ECLI:NL:RVS:2015:3087

Raad van State

Datum uitspraak
7 oktober 2015
Publicatiedatum
2 oktober 2015
Zaaknummer
201503732/1/A4
Instantie
Raad van State
Type
Uitspraak
Rechtsgebied
Bestuursrecht
Procedures
  • Eerste aanleg - enkelvoudig
Vindplaatsen
  • Rechtspraak.nl
AI samenvatting door LexboostAutomatisch gegenereerd

Beoordeling van de aanwijzing van locaties voor ondergrondse restafvalcontainers in Den Haag

In deze zaak heeft de Afdeling bestuursrechtspraak van de Raad van State op 7 oktober 2015 uitspraak gedaan over het beroep van een appellant tegen een besluit van het college van burgemeester en wethouders van Den Haag.

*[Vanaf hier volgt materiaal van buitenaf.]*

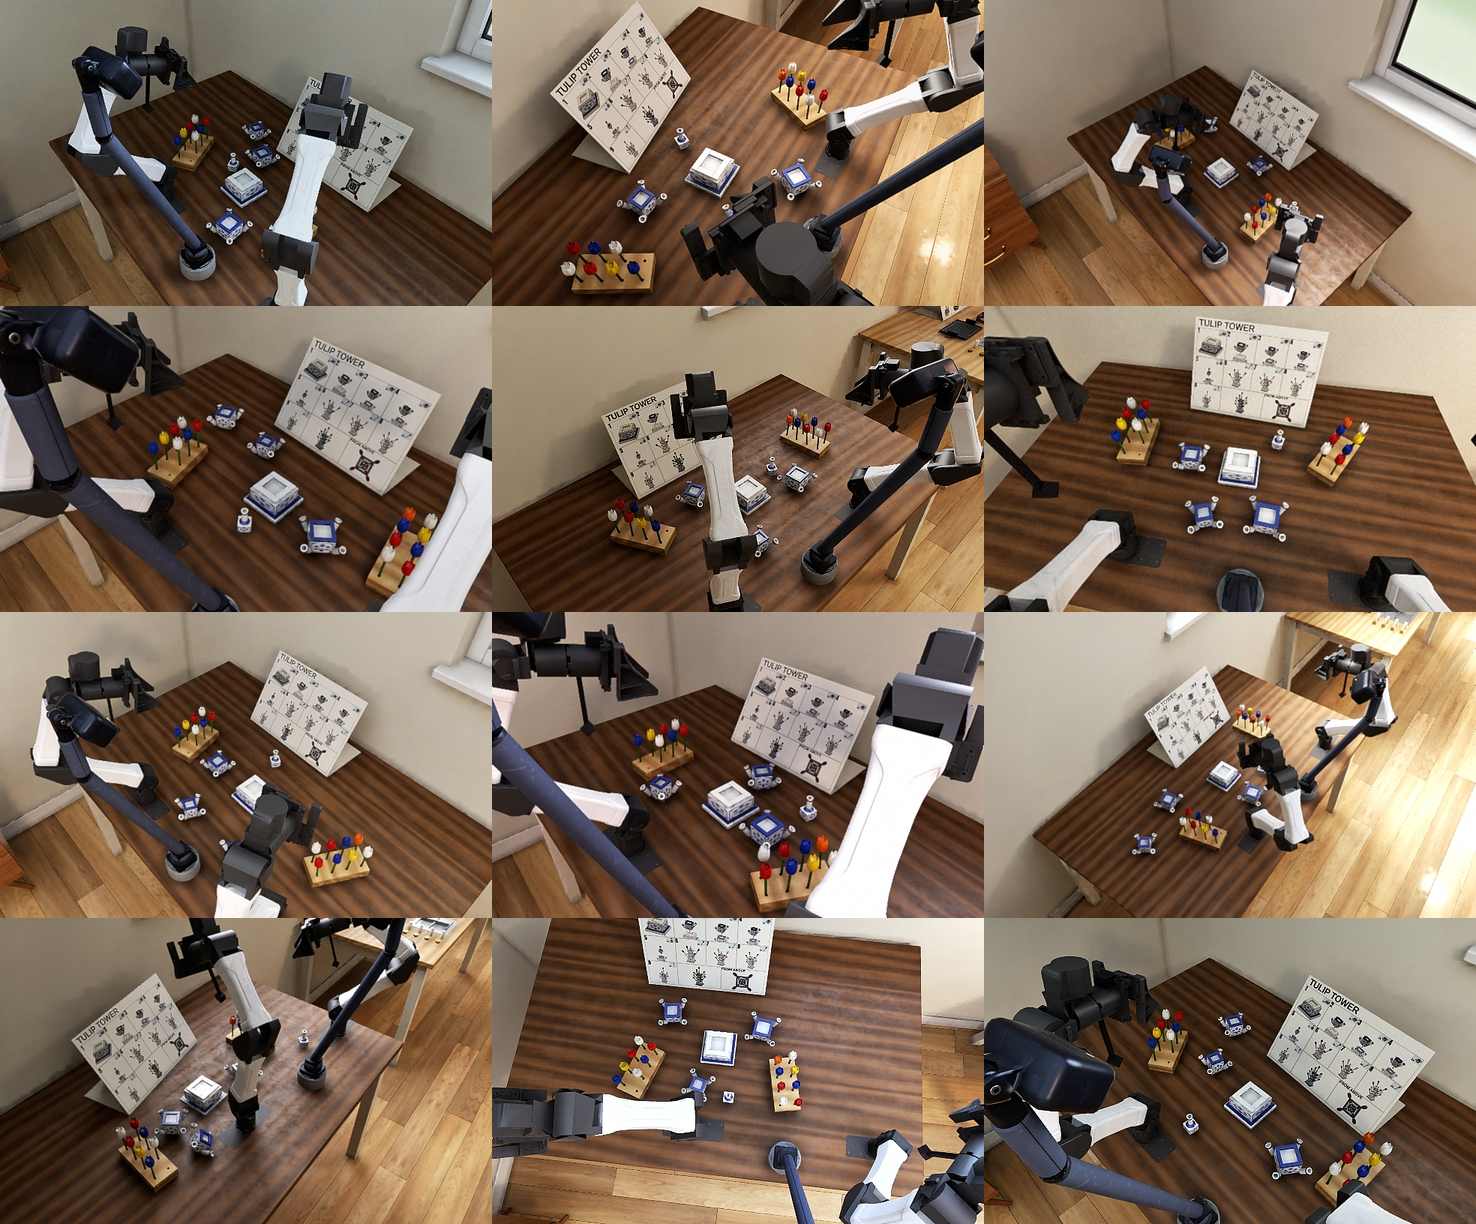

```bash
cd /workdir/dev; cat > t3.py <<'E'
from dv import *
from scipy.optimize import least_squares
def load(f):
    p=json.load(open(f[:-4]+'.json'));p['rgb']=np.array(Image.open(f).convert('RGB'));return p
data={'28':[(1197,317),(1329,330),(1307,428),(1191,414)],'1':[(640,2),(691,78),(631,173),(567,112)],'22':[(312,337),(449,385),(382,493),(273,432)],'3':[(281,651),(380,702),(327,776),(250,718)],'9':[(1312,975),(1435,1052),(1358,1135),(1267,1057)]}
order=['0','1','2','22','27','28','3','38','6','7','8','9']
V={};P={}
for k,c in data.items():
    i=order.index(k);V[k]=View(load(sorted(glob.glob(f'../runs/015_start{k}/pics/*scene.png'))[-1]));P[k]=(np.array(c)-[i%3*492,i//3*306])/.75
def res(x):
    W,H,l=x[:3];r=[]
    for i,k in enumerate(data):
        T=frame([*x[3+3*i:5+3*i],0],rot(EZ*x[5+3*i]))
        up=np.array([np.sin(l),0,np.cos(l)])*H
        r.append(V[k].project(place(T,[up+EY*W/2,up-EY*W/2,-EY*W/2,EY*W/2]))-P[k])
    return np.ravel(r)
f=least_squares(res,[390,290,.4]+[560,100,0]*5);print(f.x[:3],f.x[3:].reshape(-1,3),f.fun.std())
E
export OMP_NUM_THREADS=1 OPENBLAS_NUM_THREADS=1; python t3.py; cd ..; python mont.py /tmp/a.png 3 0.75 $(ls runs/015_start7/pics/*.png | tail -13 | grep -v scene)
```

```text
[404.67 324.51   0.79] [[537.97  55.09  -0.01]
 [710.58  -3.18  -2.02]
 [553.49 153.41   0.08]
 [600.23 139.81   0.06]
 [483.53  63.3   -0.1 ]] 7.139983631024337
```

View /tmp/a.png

Het college had op 21 april 2015 een plaatsingsplan vastgesteld voor ondergrondse restafvalcontainers (ORAC's) in de wijk Eykenduynen. De appellant, wonend in de nabijheid van de aangewezen locatie, betwistte de redelijkheid van de keuze voor locatie 83-13C, gelegen in de Okkernootstraat. Hij voerde aan dat de plaatsing van de containers de doorstroming van het verkeer zou belemmeren, parkeerplaatsen zou doen vervallen en dat de containers te dicht bij zijn woning zouden komen te staan.

De Afdeling heeft de argumenten van de appellant tegen het besluit van het college beoordeeld. Het college had bij de vaststelling van het plaatsingsplan randvoorwaarden gehanteerd, zoals maximale loopafstanden en minimale afstanden tot gevels. De Afdeling concludeerde dat de locatie 83-13C voldeed aan deze randvoorwaarden en dat de argumenten van de appellant niet voldoende waren om aan te nemen dat het college niet in redelijkheid tot deze keuze had kunnen komen. De Afdeling oordeelde dat de Okkernootstraat geen wijkontsluitingsweg was en dat de parkeerdruk in de wijk niet boven de norm zou stijgen.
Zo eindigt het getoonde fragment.